Evander's wisdom was beyond that of all Arcadians. His son Pallas apparently died childless; however, the gens Fabia claimed descent from Evander through his grandson Fabius, son of Hercules by a daughter of Evander.

Dionysius of Halicarnassus also mentions that some writers, including Polybius of Megalopolis say that Lavinia was the daughter of Evander and had a son with Heracles who was named Pallas.

==In the Aeneid==
Evander plays a major role in Virgil's Aeneid Books VIII-XII. Previous to the Trojan War, Evander gathered a group of native Latins to a city he founded in Italy near the Tiber river, which he named Pallantium. Virgil states that he named the city in honour of his Arcadian ancestor, Pallas, although Pausanias, Livy and Dionysius of Halicarnassus say that originally Evander's birth city was Pallantium in Arcadia, after which he named the new city. The reasons for Evander's fleeing his homeland are unclear; Ovid states that Evander had angered the gods and had been sent into exile by way of a trial; Dionysius describes a civil unrest in Arcadia which led to Evander and his people being forced to leave; the commentator Servius, however, recounts that Evander's mother persuaded him to murder his father, Hermes, leading to the pair being banished from Arcadia, although other commentators have it that Evander killed his mother. Evander settled in Pallantium where it is said he killed the three-souled Erulus, the king of Italy, three times in one day, prior to becoming the most powerful King of Italy.

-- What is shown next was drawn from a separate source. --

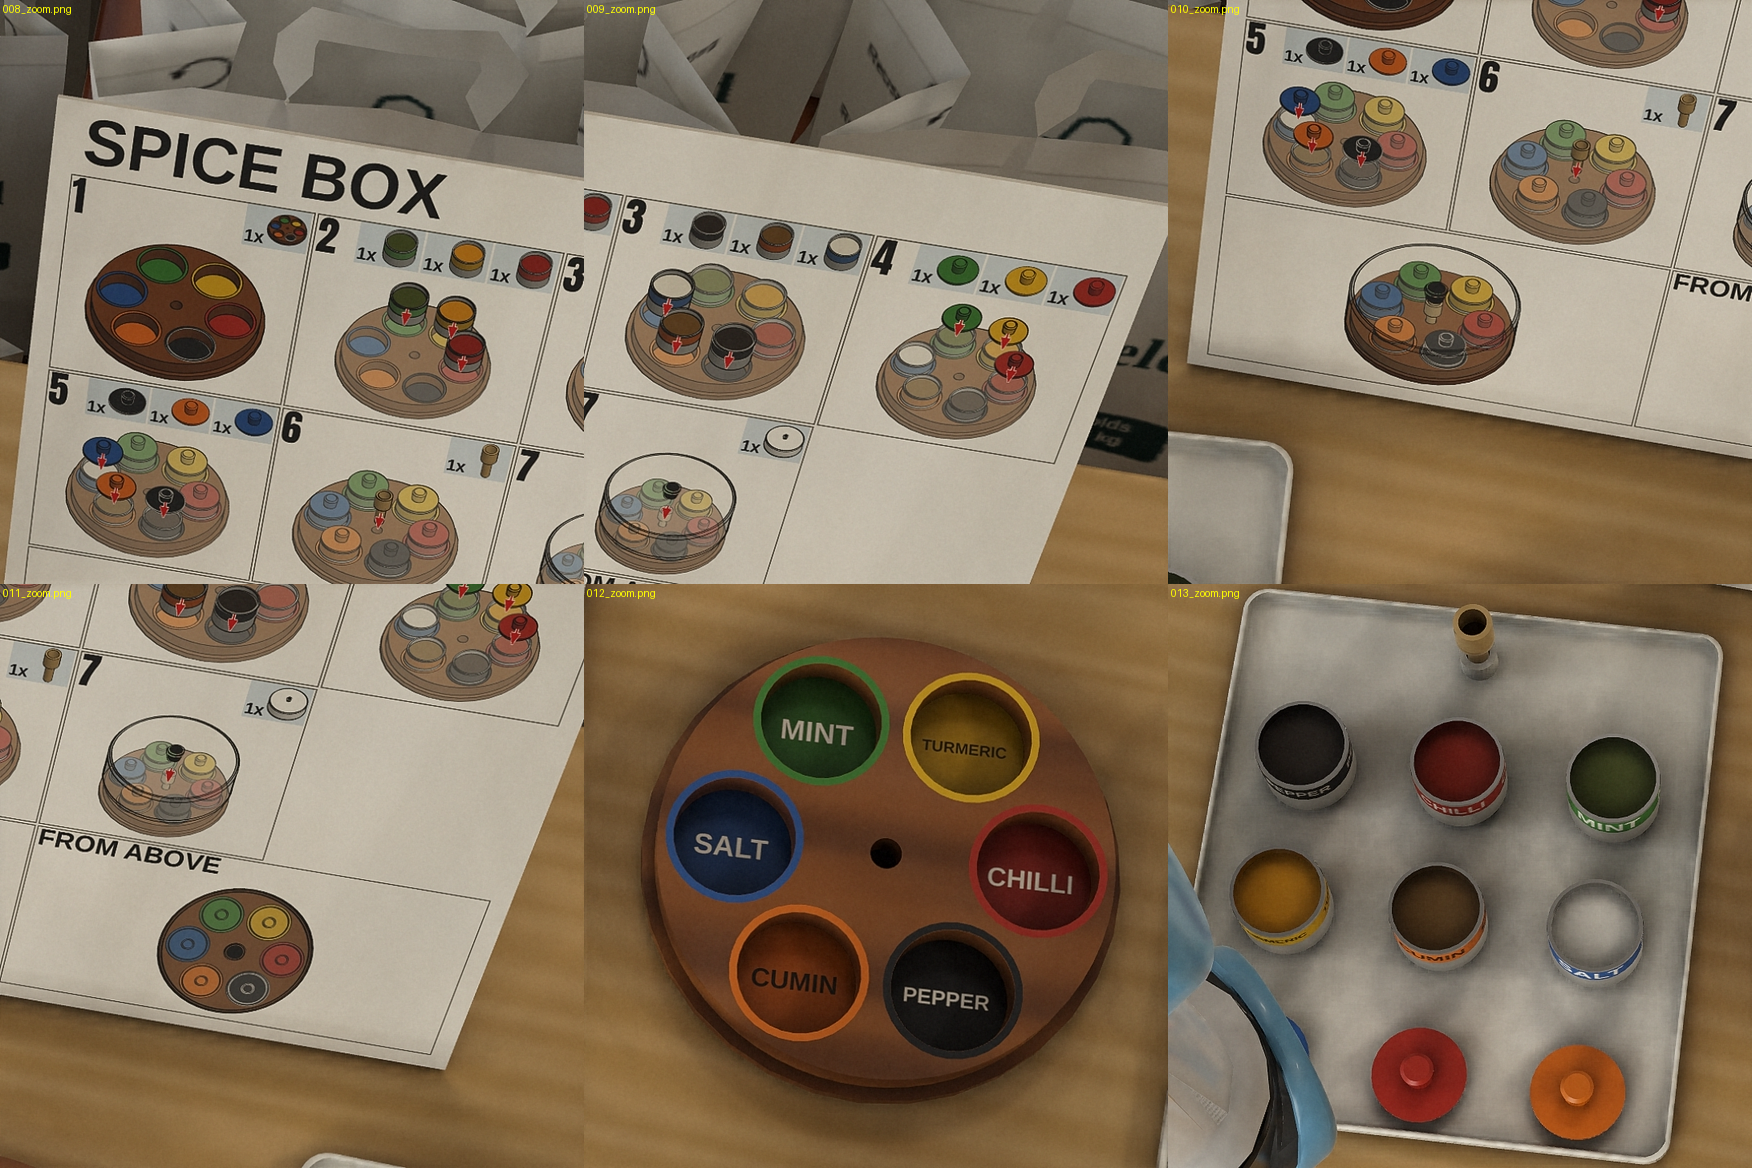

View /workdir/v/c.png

The oldest tradition of its founding ascribes to Evander the erection of the Great Altar of Hercules in the Forum Boarium. In Aeneid, VIII, where Aeneas and his crew first come upon Evander and his people, they were venerating Hercules for dispatching the giant Cacus. Virgil's listeners would have related this scene to the same Great Altar of Hercules in the Forum Boarium of their own day, one detail among many in the Aeneid that Virgil used to link the heroic past of myth with the Age of Augustus. Also according to Virgil, Hercules was returning from Gades with Geryon's cattle when Evander entertained him. Evander then became the first to raise an altar to Hercules' heroism. This archaic altar was destroyed in the Great Fire of Rome, AD 64.

Because of their traditional ties, Evander aids Aeneas in his war against Turnus and the Rutuli: the Arcadian had known the father of Aeneas, Anchises, before the Trojan War, and shares a common ancestry through Atlas with Aeneas's family. In the Aeneid, it is said that Evander took possession of the country Italy by force, murdering king Herilus, the king of Praeneste.